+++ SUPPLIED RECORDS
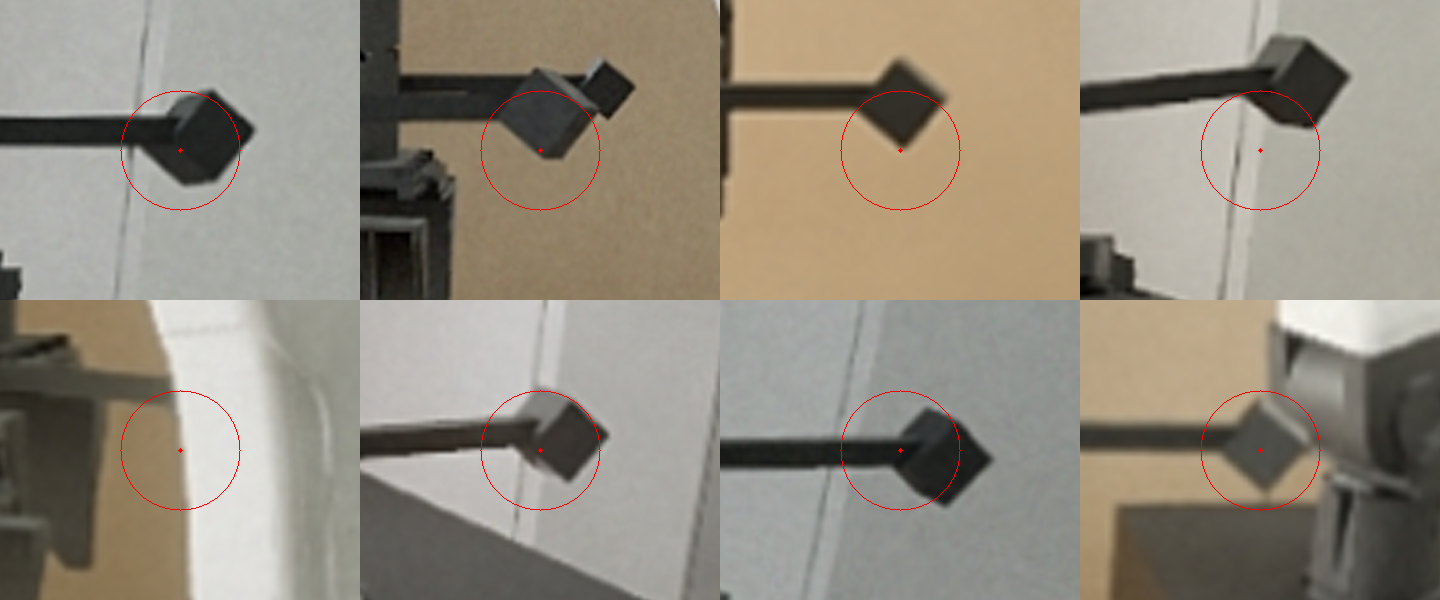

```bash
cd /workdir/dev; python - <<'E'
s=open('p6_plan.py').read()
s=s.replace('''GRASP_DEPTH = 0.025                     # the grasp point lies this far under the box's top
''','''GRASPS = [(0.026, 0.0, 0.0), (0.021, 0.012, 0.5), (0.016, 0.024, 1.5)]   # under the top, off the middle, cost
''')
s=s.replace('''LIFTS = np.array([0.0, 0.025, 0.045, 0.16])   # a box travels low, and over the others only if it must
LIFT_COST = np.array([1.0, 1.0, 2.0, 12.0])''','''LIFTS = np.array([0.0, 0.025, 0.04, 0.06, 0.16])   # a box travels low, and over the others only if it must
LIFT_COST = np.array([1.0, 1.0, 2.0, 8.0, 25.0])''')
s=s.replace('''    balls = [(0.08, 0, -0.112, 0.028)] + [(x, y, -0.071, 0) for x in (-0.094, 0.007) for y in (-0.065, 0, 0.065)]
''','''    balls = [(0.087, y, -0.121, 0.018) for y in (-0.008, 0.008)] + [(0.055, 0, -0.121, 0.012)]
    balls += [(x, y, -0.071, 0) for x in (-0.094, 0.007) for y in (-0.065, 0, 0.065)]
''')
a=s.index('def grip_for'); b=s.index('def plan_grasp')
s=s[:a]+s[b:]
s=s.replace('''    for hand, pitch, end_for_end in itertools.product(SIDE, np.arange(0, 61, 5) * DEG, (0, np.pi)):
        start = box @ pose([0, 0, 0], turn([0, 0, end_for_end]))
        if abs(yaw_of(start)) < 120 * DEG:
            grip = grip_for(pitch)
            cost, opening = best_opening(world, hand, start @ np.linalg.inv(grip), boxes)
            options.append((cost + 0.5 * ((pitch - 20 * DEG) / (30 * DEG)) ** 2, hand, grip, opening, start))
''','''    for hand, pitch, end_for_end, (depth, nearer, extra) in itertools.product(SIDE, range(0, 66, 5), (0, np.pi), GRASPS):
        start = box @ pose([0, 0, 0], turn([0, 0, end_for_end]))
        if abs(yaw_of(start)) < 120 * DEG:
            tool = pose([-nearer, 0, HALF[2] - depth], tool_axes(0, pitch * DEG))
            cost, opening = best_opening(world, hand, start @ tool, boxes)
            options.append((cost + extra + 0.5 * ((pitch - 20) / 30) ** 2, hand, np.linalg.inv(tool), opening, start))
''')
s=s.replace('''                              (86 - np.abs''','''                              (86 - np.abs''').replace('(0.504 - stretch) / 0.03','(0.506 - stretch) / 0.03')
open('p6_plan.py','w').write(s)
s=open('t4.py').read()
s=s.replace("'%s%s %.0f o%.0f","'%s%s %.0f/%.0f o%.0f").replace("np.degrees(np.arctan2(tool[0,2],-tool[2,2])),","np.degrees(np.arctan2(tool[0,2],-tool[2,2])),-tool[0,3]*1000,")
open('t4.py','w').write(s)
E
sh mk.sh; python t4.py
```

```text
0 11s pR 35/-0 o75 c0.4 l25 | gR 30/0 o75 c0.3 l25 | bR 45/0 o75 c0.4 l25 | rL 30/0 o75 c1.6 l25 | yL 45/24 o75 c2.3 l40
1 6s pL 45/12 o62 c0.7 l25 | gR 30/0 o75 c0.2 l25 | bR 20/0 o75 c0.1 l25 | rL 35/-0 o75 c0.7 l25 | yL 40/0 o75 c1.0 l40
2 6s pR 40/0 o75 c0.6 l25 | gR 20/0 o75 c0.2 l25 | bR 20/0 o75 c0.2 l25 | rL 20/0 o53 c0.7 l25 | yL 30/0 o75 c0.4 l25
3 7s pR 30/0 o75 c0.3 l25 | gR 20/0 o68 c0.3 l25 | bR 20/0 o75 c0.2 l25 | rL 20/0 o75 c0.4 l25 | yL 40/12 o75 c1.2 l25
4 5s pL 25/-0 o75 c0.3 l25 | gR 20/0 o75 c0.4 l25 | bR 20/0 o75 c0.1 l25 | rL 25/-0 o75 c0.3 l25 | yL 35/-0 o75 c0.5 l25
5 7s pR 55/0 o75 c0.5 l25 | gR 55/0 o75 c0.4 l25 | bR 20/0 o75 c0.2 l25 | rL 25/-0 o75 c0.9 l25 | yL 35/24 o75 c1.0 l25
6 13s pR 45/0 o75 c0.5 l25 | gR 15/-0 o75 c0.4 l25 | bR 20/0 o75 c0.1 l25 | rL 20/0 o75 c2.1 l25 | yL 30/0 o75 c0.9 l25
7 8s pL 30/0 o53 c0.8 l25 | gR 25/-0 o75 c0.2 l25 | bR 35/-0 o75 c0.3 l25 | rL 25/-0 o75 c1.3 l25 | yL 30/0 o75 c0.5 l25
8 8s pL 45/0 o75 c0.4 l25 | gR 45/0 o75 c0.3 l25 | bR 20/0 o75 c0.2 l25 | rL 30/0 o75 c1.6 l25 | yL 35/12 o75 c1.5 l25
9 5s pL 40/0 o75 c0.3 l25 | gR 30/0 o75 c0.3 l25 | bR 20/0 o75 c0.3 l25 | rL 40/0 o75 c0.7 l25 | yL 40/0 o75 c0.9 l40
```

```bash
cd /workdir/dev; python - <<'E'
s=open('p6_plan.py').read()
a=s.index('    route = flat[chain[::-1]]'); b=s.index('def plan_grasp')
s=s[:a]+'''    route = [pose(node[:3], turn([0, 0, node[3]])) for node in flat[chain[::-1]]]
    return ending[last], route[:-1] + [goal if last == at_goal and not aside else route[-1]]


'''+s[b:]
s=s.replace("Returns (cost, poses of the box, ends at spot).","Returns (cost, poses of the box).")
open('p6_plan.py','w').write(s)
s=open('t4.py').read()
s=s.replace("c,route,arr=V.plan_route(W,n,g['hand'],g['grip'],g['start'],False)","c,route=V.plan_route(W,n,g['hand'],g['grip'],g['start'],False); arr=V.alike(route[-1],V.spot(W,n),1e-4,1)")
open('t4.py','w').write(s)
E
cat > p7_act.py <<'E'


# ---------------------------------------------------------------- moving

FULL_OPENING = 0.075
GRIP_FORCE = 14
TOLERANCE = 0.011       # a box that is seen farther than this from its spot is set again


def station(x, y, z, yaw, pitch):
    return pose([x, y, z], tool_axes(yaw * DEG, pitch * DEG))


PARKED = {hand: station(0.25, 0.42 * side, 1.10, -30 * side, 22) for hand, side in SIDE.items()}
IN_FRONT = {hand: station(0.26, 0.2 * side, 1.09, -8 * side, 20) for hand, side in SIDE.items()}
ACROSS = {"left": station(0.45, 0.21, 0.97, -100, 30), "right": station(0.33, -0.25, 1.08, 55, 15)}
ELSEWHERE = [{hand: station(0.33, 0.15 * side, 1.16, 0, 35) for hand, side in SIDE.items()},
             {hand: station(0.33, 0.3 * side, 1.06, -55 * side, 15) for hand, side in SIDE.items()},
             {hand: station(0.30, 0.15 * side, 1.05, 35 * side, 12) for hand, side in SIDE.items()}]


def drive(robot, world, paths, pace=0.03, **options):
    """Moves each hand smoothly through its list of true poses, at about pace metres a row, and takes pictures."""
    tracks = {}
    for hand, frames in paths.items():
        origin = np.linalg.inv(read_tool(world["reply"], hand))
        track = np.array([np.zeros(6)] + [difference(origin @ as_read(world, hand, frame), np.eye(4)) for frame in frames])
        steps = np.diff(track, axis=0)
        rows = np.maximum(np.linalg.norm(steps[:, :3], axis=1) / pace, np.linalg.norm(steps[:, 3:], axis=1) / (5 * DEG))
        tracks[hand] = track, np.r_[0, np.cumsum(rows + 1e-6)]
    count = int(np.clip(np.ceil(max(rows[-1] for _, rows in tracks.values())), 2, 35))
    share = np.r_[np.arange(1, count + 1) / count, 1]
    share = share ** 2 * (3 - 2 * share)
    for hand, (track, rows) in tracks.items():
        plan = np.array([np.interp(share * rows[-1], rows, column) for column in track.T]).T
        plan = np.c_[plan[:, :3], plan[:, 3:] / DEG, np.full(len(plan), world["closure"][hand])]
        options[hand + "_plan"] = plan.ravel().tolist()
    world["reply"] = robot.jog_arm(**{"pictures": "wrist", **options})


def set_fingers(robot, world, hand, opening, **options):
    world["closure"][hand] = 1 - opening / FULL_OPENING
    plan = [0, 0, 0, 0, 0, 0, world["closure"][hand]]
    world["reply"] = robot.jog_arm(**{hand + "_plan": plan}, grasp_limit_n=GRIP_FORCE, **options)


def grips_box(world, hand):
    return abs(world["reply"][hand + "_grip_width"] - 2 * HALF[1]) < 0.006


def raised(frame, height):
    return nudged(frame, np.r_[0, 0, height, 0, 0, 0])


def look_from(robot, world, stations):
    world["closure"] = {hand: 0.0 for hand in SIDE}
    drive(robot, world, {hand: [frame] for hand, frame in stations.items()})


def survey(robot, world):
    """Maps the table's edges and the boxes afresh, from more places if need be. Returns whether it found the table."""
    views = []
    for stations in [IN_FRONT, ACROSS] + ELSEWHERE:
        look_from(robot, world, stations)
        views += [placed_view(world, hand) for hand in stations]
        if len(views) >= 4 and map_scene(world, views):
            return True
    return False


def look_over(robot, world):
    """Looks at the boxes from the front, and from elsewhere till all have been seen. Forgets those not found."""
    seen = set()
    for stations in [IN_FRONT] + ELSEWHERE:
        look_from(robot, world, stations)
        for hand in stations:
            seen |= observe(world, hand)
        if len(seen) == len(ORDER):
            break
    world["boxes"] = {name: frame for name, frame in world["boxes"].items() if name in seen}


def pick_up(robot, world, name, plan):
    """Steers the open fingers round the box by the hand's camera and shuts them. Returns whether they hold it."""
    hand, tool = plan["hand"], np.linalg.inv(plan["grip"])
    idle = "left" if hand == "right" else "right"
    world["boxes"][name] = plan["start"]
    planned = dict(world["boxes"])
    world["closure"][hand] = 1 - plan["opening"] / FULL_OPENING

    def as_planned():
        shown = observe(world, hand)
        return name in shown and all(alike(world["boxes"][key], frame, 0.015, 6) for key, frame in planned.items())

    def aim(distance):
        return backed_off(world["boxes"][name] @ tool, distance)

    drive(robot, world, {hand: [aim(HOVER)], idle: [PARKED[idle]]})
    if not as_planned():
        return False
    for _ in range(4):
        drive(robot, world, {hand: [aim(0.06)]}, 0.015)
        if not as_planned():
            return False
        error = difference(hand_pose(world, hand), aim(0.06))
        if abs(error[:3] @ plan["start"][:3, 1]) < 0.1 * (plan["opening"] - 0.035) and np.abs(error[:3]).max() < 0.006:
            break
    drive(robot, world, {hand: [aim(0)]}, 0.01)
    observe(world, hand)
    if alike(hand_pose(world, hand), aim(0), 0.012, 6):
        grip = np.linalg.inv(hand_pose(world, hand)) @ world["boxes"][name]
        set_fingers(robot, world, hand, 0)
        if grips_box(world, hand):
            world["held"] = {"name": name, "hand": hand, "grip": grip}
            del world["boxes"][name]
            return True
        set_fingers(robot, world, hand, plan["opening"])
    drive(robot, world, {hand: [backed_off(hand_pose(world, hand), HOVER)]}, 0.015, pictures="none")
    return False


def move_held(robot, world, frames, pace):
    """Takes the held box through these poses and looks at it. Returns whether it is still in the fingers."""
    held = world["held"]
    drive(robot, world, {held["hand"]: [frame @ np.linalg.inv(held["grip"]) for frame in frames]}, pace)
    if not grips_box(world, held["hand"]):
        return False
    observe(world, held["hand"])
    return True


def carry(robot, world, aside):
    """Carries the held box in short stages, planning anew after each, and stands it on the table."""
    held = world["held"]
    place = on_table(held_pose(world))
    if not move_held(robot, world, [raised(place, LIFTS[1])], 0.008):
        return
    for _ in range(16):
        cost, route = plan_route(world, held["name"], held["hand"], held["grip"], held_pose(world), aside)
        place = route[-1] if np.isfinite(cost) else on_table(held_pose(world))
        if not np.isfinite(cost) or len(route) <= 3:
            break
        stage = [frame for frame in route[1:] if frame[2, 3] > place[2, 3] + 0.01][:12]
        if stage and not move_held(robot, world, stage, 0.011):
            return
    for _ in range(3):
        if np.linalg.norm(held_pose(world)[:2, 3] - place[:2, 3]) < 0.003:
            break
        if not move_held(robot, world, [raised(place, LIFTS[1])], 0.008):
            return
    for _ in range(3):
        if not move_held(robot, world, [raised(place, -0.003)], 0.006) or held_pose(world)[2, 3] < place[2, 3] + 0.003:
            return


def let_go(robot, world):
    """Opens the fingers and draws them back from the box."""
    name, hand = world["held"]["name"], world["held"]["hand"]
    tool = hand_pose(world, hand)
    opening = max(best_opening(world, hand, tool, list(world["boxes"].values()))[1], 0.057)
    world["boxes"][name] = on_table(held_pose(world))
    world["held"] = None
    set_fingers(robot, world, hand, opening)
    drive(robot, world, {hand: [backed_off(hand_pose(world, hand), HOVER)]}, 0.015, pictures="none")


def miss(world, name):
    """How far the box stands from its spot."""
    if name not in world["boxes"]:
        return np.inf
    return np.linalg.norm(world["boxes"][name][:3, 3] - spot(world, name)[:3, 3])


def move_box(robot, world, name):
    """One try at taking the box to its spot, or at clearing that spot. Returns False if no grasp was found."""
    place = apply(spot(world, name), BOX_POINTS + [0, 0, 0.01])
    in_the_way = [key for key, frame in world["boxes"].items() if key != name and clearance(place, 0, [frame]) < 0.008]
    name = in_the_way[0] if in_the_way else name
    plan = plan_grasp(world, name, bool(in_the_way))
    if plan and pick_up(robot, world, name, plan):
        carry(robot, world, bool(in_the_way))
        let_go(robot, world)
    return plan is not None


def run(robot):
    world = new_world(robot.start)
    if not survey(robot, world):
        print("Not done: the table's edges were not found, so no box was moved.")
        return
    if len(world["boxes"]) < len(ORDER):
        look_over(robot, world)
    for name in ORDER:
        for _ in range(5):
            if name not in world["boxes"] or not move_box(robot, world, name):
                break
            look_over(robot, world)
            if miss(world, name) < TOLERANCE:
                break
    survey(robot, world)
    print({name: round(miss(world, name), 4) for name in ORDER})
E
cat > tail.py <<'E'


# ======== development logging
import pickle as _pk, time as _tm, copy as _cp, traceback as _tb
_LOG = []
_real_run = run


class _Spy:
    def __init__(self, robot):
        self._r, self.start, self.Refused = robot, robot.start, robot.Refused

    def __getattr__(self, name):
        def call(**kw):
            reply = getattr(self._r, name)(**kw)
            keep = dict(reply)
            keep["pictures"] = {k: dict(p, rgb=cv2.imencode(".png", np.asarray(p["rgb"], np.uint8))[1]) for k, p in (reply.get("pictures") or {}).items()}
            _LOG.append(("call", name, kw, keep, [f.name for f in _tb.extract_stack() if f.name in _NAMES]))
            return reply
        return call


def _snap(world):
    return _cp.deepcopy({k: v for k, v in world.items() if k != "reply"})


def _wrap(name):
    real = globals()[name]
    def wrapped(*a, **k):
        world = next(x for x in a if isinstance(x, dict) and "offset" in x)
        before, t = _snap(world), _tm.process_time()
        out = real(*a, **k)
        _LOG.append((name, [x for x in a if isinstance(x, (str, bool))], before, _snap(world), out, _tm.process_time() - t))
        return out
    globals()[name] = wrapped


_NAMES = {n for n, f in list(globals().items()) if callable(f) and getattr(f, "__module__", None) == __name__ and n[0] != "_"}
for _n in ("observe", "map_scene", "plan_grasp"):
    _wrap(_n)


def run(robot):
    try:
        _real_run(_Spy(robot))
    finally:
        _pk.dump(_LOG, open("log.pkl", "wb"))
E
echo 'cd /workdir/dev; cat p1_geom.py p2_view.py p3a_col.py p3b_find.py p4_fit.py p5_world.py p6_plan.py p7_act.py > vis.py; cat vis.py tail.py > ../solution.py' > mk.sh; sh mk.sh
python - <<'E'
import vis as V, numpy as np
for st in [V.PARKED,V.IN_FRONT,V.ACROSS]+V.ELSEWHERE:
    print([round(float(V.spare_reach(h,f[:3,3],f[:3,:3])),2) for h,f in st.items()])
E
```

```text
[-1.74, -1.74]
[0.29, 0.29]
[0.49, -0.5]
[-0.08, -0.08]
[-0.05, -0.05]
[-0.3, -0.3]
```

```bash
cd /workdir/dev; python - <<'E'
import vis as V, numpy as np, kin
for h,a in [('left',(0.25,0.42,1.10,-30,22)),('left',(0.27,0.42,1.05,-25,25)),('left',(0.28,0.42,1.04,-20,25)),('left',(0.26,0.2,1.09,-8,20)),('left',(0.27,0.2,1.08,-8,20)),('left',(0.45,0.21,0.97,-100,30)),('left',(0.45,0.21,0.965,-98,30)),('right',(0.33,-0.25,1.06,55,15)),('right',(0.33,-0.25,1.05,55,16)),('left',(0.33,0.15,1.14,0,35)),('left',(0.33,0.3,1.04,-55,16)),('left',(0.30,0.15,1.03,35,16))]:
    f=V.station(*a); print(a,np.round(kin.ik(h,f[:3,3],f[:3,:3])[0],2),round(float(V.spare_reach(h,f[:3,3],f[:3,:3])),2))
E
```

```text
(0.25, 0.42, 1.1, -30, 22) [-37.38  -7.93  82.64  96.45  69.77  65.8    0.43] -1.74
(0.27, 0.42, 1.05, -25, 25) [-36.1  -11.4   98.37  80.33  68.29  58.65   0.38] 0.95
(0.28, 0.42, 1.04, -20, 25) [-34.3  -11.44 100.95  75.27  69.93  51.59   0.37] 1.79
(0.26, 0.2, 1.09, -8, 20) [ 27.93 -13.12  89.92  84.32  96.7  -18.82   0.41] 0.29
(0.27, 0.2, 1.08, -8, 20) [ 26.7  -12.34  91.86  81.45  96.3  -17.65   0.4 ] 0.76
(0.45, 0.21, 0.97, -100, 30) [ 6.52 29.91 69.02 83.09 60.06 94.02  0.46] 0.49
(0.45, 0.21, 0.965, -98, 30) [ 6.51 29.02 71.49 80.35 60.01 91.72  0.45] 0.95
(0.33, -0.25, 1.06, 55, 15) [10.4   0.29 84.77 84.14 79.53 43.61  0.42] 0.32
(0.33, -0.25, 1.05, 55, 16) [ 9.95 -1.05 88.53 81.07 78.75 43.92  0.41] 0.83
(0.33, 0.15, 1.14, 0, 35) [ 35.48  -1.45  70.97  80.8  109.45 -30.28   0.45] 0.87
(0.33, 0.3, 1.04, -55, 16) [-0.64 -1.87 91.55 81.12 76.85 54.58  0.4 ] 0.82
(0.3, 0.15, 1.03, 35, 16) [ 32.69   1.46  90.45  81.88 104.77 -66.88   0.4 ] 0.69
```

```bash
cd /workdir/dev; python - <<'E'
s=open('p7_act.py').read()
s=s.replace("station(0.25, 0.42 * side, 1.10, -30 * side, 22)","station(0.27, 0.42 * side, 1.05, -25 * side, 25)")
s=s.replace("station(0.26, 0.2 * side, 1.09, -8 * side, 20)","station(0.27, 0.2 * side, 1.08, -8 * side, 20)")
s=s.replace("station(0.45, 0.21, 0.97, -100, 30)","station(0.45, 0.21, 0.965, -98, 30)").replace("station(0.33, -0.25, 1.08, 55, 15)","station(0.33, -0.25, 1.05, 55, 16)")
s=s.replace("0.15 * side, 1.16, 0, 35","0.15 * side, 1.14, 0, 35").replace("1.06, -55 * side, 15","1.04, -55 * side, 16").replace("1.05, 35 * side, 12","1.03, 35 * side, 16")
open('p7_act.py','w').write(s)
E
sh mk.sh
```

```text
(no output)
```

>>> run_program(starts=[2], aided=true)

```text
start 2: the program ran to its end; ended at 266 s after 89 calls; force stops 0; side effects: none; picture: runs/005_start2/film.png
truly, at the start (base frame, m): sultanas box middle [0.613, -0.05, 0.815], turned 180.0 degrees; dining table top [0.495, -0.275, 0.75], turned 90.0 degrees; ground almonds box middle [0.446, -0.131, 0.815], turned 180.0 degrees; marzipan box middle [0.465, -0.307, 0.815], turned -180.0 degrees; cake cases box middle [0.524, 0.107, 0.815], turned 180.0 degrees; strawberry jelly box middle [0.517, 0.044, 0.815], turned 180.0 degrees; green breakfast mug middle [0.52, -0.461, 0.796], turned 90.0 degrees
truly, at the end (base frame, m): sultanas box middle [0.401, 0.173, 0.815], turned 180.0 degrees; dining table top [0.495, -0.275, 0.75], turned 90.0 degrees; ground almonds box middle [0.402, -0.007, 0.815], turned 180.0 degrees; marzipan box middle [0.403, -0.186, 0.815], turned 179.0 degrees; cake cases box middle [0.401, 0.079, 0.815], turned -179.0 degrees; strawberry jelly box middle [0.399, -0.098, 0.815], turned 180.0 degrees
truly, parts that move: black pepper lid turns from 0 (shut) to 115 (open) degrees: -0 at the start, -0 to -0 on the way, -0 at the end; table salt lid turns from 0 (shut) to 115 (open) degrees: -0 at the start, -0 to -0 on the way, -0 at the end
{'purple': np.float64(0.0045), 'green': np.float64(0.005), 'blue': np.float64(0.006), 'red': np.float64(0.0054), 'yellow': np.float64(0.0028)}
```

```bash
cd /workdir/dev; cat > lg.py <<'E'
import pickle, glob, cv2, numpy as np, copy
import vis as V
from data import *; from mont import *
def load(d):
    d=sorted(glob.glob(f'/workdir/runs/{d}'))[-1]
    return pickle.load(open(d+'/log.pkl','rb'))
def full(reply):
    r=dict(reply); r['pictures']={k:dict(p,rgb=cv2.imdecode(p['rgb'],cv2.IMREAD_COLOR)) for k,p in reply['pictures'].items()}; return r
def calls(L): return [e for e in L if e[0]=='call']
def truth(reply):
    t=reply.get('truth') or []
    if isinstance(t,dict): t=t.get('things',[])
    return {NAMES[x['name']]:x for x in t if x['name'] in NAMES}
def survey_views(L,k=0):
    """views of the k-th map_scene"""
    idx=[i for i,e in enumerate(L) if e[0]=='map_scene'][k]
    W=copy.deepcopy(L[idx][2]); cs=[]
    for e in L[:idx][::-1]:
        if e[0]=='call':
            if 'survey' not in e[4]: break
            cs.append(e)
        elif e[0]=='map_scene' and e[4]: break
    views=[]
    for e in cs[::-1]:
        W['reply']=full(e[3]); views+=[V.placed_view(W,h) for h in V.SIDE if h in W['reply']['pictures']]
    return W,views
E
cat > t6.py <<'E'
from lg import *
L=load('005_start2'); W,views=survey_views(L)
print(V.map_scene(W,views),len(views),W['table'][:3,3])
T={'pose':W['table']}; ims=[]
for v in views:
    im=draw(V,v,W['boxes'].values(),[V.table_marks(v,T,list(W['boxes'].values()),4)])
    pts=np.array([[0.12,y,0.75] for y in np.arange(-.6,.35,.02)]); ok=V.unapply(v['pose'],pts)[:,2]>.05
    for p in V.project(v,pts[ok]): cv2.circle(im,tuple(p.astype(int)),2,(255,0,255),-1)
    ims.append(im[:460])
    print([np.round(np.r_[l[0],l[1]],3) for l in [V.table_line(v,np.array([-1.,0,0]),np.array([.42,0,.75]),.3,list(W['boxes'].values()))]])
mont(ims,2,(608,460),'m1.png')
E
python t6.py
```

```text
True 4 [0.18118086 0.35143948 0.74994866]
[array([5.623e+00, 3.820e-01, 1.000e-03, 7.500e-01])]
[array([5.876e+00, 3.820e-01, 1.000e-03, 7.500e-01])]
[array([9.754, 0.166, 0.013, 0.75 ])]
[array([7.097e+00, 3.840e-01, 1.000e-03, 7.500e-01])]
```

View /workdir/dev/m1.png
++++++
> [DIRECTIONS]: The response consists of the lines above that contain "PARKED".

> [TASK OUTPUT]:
PARKED = {hand: station(0.25, 0.42 * side, 1.10, -30 * side, 22) for hand, side in SIDE.items()}
    drive(robot, world, {hand: [aim(HOVER)], idle: [PARKED[idle]]})
for st in [V.PARKED,V.IN_FRONT,V.ACROSS]+V.ELSEWHERE:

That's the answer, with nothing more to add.